In many countries, the roles of government
in livestock sector development are restricted to providing
research, extension, credit and animal health services. Yet
dynamic markets have created new opportunities and challenges
that call for new roles. To help build the capacity of the
sector to respond effectively to rapidly evolving market conditions,
governments should rethink their approach to livestock sector
development.
Promoting Equitable Livestock Sector
Development
Sustainable livestock development in dynamic markets requires
more than the provision of services. Without a long-term vision
and adequate political support, the livestock sector may not
survive devastating disease outbreaks or rapid changes in
market conditions. A case study of Malaysia suggests that
even for wealthier industrializing countries, livestock is
too important a sector to be neglected. Furthermore, for livestock
sector policies to serve public interests and to be socially
equitable, they must allow for the institutionalized participation
of all stakeholders in the policymaking processes. All three
case studies demonstrate that such participation is needed
to avoid sector investments being captured by special interests
whether it being populist politicians, state enterprises,
or large businesses with special access to politicians.
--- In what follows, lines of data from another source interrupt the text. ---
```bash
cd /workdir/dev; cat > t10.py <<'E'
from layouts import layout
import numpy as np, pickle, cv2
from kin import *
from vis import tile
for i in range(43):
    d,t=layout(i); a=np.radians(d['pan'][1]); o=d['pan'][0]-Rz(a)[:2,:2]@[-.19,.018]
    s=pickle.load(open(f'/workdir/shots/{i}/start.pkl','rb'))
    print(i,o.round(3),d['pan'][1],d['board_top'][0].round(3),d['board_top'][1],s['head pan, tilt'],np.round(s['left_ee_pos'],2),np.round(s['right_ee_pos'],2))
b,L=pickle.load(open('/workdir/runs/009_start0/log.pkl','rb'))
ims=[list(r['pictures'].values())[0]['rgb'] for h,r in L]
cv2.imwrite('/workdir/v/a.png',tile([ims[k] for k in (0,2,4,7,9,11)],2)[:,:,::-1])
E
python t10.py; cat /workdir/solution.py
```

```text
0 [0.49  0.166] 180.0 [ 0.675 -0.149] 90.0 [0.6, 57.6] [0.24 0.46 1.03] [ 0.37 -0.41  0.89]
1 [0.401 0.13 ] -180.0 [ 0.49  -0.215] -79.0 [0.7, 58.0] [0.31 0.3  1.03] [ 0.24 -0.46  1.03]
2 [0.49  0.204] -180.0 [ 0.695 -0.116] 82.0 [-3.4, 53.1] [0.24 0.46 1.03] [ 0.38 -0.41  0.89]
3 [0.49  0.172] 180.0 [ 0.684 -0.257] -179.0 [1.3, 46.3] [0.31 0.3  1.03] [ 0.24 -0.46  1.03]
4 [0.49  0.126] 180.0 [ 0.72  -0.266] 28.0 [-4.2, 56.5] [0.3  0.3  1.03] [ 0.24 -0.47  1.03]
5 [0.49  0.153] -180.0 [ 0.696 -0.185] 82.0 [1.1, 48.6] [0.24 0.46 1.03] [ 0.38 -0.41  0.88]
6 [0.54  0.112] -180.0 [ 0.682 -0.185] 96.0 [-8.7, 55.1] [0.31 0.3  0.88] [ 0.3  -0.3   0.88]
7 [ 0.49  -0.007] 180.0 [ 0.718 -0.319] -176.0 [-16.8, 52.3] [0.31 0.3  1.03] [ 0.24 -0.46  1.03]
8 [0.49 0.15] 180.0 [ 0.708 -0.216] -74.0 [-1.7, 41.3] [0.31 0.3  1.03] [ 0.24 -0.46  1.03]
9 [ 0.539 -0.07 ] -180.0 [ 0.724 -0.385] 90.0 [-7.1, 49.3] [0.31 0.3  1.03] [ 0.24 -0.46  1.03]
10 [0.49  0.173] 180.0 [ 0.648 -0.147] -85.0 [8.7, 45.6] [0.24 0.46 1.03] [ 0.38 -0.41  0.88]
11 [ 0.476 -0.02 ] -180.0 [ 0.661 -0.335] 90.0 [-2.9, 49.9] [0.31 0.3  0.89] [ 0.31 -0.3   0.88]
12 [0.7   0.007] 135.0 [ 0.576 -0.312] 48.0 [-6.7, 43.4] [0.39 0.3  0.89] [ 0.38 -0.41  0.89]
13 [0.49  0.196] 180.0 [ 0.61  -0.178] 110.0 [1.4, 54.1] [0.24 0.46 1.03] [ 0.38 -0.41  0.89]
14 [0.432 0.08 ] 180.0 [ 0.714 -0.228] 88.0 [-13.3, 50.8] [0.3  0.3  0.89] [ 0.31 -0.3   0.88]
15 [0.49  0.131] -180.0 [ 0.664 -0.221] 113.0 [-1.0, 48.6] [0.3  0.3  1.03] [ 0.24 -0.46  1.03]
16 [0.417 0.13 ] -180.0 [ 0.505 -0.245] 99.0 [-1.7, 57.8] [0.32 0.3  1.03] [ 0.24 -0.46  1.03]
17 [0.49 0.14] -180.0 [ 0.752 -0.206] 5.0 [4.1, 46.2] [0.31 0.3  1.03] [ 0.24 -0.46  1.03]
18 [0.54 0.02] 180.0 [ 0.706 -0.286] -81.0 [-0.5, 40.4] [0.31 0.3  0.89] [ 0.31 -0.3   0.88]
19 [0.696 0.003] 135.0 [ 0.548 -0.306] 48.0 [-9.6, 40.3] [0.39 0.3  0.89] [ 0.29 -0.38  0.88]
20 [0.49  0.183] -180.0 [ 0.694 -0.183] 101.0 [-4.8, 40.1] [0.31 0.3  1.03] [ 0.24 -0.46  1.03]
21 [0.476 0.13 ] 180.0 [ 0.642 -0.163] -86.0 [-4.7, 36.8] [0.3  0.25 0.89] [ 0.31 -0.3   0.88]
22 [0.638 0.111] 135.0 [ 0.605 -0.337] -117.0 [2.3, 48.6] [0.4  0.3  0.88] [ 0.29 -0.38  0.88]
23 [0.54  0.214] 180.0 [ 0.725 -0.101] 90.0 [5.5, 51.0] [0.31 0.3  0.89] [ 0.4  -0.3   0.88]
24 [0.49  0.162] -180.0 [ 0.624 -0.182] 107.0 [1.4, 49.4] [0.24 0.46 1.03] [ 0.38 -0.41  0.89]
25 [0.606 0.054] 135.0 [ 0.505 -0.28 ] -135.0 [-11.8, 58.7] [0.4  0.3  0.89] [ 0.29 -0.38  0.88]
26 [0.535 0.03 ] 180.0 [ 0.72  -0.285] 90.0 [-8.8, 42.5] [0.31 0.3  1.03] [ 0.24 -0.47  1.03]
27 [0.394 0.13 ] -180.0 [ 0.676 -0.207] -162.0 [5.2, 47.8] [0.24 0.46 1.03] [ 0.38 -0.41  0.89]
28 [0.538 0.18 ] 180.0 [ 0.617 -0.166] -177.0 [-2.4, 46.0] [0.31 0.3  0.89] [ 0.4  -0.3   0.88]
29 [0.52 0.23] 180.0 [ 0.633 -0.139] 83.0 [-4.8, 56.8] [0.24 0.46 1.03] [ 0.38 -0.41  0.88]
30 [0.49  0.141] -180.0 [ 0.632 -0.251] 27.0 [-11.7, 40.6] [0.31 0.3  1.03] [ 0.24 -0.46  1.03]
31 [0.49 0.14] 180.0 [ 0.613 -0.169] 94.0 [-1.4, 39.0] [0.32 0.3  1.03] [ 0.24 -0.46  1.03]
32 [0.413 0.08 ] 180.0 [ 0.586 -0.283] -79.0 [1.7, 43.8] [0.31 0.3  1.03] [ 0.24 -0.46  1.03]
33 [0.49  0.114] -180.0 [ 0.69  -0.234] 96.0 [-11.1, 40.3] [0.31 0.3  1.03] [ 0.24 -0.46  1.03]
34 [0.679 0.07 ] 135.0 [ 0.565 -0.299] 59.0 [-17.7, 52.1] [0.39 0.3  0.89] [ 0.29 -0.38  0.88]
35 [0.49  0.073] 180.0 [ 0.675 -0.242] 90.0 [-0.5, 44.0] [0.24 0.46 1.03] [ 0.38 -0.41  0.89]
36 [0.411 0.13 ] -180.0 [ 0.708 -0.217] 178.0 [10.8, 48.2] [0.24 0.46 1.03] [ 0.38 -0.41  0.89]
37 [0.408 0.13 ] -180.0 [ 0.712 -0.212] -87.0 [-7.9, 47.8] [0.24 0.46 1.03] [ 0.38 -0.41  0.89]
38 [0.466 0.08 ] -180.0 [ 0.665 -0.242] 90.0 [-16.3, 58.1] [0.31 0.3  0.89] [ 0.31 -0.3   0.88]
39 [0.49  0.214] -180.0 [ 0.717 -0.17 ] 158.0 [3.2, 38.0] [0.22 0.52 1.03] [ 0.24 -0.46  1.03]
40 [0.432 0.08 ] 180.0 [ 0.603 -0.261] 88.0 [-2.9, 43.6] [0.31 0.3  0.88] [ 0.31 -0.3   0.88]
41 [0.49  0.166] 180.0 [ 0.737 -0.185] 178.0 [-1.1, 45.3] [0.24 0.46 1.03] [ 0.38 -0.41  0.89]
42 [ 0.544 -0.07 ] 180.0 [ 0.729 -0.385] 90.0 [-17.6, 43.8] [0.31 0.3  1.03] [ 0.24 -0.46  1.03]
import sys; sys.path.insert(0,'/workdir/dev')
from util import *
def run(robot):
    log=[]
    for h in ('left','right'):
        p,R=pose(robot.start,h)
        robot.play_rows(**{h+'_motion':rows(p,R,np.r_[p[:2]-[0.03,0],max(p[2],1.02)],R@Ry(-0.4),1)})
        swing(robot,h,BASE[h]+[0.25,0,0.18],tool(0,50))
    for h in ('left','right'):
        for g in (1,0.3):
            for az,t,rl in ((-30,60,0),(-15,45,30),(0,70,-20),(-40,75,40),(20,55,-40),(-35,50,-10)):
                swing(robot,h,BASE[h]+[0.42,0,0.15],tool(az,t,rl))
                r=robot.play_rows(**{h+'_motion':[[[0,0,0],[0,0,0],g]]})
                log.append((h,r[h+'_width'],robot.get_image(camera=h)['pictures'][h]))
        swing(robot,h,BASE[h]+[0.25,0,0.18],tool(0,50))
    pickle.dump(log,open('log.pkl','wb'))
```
Building an Appropriate Legal and
Regulatory Framework
Governments have a unique role to play in creating the right
legal and regulatory framework to govern the markets of livestock
inputs, outputs and related products and services. An appropriate
framework must balance the interests of various groups and
must facilitate long-term sectoral growth. All three countries
under study encounter significant compliance problems in the
areas of health and environmental regulations. These problems
stem in part from the failure of government regulators to
involve stakeholders in policymaking processes or from the
failure to acknowledge the legitimate needs of certain groups
of producers, traders or consumers. Governments in the case
studies also intervened where they should not—such as
in the production of veterinary drugs and the control of meat
and egg prices-. Involvement in drug production not only creates
conflict of interests but also diverts governments’
attention from their role as regulators. Price controls of
livestock products are not justifiable on equity grounds and
hurt the long-term development prospects of the sector.
Changing the Approach to Service Delivery
Governments in all three cases relied on bureaucratic hierarchies
to deliver services such as research and extension. Services
are designed and implemented in a top-down manner with little
inputs from below. For example, large agricultural banks with
little flexibility and local adaptability are entrusted with
dispensing credits to smallholders. Livestock commodities
are selected for costly national extension programs without
adequate understanding of rural economies or adequate consideration
of long-term market trends. This approach to service delivery
leaves farmers and other sector actors to bear the risks of
new technologies and market fluctuations. Under conditions
of dynamic markets, governments should focus their attention
not on service delivery but on fostering organizations and
institutions that foster interaction and exchange of knowledge,
information, skills and other resources among sector actors.
Governments should not promote chosen commodities or technologies
but should contribute to the social and institutional arrangements
required to mobilise different sorts of knowledge and support
services in ways that create novelty on a continuous basis.
Encouraging Autonomous Farmers’
Organizations
Governments can raise producers’ response capacity
not only through programmes aimed specifically at poverty
reduction programs but also by facilitating and encouraging
farmers and other actors to organize. Organizations serve
not only to share resources and information but also to build
capacity, and to defend and promote policy interests. Furthermore,
because different typologies of organizations differ in their
ability to contribute to response capacity, it is important
to encourage the forms of organization that are most effective:
only where homogenous groups had the ability to act autonomously
and coherently -but in relative concert with other actors-
did organizational patterns aid innovation response capacity.
Through collaborative relationships with producer and other
professional organizations, governments can encourage better
compliance to regulations. At the same time, governments must
allow farmers’ organizations to be autonomous. Government-sponsored
organizations such as Vietnam’s Farmers’ Association
do not represent farmers’ interests.
Developing a Vigorous Civil Society
Civil society contributes by promoting policy debates, by
offering forums for disadvantaged groups, and by acting as
a knowledge broker, among other things. Smallholders in Thailand
did not suffer from so much blame in the bird flu crisis as
their counterparts in Vietnam thanks to the presence of a
strong civil society. In addition, a vigorous civil society
empowers consumers as a group; their demands force producers
to take social costs, environmental damages and disease risks
into consideration, thus helping make livestock production
more sustainable. Yet the most important benefit from a vigorous
civil society is a higher level of transparency in policymaking
as a result of public scrutiny. Transparency helps prevent
corruption and disease cover-ups which tend to protect the
interests of governments and the powerful at the expense of
others. This need for transparency is urgent: in all three
case studies disease cover-ups and rampant corruption were
present in livestock sector investment programmes.